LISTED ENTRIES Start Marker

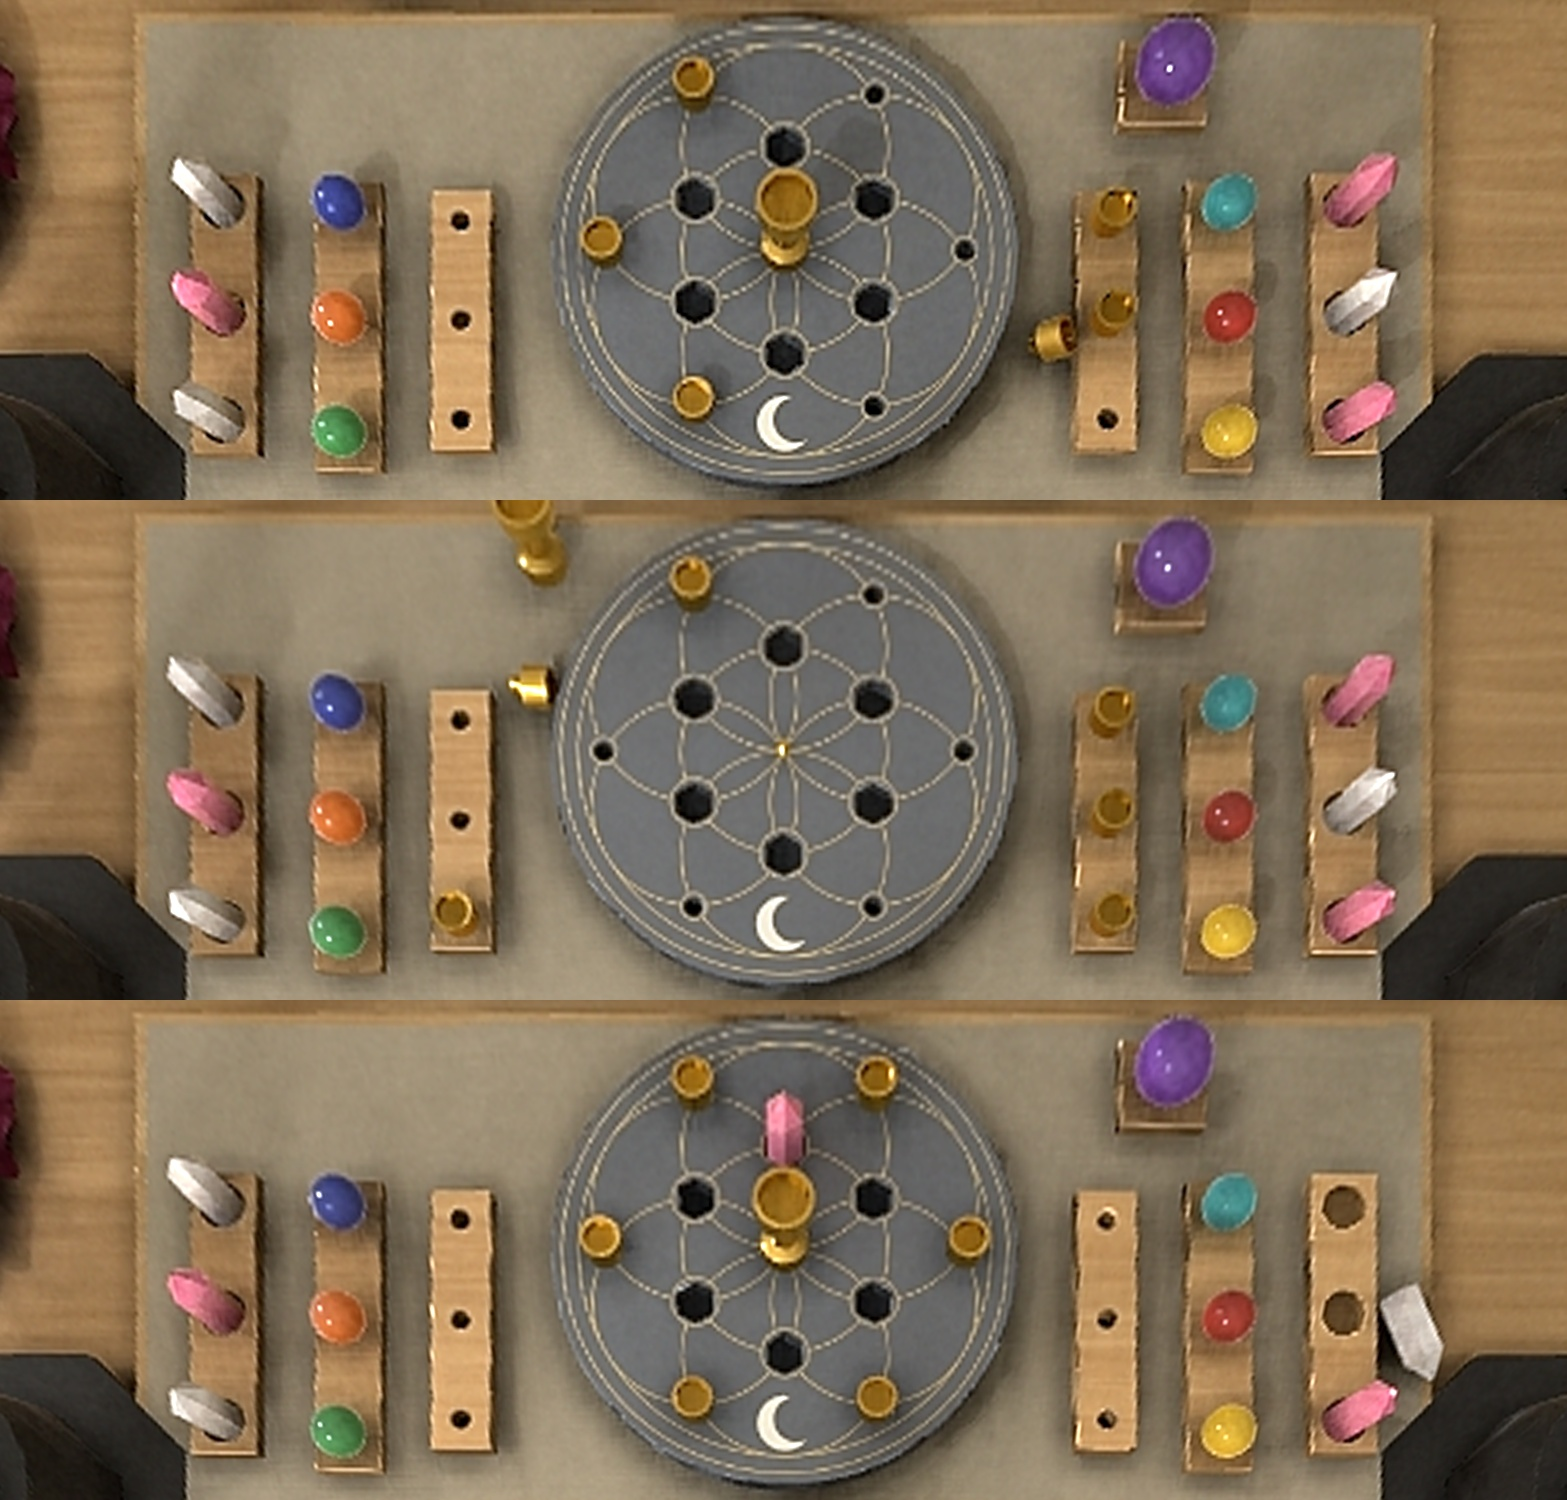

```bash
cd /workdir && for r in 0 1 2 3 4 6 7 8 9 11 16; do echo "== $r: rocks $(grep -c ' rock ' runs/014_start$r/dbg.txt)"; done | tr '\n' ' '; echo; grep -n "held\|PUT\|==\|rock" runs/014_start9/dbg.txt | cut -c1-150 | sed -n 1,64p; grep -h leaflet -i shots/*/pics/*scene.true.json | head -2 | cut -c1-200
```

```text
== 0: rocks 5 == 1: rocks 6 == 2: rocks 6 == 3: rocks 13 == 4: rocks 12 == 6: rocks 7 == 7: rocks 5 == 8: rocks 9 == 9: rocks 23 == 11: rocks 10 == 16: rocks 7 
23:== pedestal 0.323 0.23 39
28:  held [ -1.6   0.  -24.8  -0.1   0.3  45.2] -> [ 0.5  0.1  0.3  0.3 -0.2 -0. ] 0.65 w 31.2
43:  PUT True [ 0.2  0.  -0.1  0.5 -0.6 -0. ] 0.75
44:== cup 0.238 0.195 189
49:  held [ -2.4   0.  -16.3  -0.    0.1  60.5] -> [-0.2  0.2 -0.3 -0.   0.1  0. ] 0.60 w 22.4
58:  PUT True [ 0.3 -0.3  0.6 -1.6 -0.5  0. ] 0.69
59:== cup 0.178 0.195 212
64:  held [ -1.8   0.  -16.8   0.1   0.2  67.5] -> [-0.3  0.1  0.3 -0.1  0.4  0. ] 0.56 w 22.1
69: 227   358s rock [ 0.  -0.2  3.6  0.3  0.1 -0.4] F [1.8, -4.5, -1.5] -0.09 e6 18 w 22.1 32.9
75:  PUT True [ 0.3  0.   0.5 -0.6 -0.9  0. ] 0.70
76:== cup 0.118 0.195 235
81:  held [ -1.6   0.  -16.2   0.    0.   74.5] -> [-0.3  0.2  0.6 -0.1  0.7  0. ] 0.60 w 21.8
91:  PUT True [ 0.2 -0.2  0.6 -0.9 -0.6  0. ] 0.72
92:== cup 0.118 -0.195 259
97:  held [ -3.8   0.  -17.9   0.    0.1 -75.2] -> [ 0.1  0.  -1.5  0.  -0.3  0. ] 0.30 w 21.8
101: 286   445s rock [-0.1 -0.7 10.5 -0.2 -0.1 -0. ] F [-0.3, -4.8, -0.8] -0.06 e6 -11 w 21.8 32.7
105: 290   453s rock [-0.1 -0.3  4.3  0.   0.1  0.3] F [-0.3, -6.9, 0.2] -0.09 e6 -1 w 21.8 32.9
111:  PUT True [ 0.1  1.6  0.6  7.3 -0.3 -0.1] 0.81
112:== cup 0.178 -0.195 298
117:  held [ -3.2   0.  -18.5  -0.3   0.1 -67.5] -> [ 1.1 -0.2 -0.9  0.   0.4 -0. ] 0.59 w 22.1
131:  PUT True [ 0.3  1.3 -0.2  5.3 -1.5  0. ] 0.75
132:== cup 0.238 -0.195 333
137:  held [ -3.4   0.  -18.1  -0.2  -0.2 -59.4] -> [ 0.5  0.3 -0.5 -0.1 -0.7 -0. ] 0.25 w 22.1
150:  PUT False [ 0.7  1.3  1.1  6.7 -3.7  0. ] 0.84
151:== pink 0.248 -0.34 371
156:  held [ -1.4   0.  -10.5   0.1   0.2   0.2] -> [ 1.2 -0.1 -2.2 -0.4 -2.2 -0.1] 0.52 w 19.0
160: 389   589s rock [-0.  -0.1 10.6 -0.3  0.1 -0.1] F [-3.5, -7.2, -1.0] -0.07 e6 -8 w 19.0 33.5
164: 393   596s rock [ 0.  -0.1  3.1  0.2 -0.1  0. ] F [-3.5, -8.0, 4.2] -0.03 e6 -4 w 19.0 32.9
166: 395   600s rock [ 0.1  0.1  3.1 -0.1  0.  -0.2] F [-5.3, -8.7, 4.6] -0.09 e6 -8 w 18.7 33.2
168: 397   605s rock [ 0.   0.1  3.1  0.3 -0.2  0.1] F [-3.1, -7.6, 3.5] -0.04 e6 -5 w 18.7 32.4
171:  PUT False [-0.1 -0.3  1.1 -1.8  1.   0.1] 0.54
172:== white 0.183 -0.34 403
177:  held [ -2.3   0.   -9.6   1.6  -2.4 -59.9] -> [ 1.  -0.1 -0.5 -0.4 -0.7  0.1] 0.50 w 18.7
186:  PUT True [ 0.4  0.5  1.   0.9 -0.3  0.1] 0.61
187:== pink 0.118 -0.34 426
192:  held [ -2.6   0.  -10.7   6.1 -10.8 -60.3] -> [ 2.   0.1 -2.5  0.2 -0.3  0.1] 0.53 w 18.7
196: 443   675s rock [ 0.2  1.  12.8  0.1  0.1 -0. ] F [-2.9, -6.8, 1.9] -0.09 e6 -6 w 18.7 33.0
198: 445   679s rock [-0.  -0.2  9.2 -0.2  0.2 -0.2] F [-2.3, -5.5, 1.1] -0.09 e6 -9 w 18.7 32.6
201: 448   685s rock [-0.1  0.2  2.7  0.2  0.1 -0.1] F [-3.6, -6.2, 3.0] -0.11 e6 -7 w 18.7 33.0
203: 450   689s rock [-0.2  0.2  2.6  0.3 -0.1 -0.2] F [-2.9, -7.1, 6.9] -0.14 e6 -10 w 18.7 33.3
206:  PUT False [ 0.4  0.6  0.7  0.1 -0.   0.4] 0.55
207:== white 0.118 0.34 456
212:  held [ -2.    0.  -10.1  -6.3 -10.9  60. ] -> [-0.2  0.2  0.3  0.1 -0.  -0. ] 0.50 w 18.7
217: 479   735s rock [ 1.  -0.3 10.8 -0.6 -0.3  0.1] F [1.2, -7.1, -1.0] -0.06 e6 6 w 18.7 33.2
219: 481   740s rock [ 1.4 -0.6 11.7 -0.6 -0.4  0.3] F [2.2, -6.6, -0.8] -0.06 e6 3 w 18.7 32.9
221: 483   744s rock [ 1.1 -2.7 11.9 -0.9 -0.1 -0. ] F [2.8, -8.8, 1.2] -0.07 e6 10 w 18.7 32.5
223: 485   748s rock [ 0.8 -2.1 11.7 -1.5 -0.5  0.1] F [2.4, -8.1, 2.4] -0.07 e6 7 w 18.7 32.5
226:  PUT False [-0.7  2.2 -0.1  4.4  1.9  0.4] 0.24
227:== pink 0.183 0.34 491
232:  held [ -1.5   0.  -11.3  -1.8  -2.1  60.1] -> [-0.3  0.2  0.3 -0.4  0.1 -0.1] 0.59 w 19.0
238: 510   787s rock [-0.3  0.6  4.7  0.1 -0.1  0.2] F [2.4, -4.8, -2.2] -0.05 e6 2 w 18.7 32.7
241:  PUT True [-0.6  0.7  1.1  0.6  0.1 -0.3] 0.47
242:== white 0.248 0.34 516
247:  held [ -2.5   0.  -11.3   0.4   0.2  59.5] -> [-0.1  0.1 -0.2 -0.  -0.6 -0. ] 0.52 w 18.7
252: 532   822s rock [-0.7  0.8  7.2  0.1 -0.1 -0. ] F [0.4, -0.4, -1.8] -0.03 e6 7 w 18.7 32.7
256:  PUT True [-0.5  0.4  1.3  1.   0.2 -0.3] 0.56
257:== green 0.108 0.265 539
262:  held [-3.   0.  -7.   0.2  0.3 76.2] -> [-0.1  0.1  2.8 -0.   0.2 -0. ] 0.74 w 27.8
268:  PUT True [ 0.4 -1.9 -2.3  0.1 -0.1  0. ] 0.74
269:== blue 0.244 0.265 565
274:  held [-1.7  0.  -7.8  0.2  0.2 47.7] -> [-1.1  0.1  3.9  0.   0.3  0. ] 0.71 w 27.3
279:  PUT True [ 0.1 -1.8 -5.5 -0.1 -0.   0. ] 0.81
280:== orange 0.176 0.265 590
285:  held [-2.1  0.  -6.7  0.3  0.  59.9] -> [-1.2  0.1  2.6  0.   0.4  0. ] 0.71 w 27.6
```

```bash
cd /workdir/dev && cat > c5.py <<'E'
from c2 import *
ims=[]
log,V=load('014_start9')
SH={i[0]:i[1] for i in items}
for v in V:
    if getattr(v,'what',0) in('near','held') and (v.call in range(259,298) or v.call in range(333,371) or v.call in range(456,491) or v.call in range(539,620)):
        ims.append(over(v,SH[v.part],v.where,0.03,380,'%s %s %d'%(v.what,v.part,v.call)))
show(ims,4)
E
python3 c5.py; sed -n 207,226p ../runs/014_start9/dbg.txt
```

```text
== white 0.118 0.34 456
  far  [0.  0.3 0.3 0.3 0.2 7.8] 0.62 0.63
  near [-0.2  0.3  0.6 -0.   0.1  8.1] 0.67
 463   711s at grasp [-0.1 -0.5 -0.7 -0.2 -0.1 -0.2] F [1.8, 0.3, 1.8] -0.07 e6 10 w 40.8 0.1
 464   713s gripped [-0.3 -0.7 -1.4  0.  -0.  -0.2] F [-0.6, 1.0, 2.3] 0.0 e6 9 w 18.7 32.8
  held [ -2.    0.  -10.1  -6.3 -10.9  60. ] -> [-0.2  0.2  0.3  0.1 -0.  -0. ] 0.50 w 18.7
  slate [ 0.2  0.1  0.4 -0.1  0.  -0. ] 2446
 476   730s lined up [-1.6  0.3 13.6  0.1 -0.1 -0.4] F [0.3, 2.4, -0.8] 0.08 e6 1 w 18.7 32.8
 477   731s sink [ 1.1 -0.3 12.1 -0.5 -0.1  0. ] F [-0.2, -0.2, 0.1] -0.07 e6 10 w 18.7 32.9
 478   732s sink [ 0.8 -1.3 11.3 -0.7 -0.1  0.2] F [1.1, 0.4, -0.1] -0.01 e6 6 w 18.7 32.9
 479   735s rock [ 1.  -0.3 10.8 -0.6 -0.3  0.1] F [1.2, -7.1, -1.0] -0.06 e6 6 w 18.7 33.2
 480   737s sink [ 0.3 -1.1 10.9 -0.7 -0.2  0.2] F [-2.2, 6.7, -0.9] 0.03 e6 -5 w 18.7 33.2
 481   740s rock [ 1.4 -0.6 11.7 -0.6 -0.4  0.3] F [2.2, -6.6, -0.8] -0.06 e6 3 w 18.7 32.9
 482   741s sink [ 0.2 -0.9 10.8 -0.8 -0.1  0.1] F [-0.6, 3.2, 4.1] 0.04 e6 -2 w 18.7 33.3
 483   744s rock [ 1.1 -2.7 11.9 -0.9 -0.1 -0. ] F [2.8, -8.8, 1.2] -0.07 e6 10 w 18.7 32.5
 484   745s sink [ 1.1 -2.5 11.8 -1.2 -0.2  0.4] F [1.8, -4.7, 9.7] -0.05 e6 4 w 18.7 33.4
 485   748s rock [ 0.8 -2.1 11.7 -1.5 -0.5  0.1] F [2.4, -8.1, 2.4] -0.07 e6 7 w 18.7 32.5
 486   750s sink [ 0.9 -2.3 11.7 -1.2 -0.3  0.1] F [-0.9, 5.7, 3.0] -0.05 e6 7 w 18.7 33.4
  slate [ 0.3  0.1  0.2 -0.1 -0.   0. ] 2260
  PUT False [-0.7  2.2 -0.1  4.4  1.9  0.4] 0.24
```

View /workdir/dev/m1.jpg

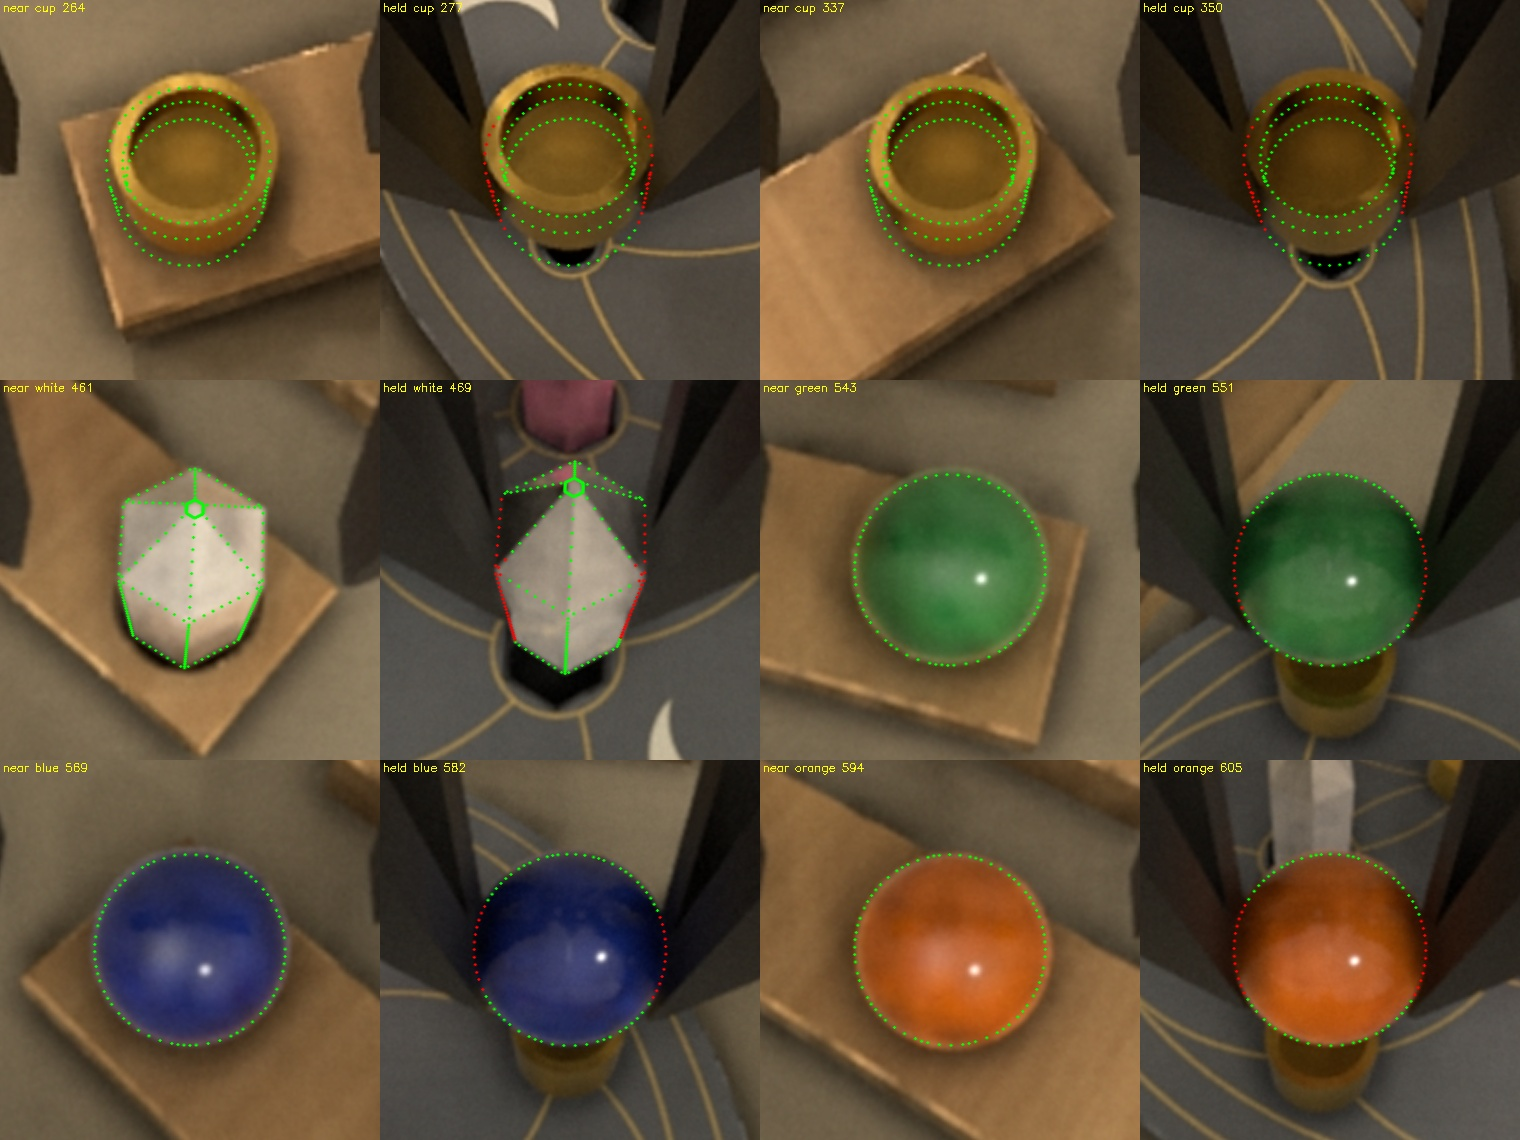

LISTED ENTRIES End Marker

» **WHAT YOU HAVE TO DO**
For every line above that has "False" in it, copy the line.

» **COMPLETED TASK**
150:  PUT False [ 0.7  1.3  1.1  6.7 -3.7  0. ] 0.84
171:  PUT False [-0.1 -0.3  1.1 -1.8  1.   0.1] 0.54
206:  PUT False [ 0.4  0.6  0.7  0.1 -0.   0.4] 0.55
226:  PUT False [-0.7  2.2 -0.1  4.4  1.9  0.4] 0.24
  PUT False [-0.7  2.2 -0.1  4.4  1.9  0.4] 0.24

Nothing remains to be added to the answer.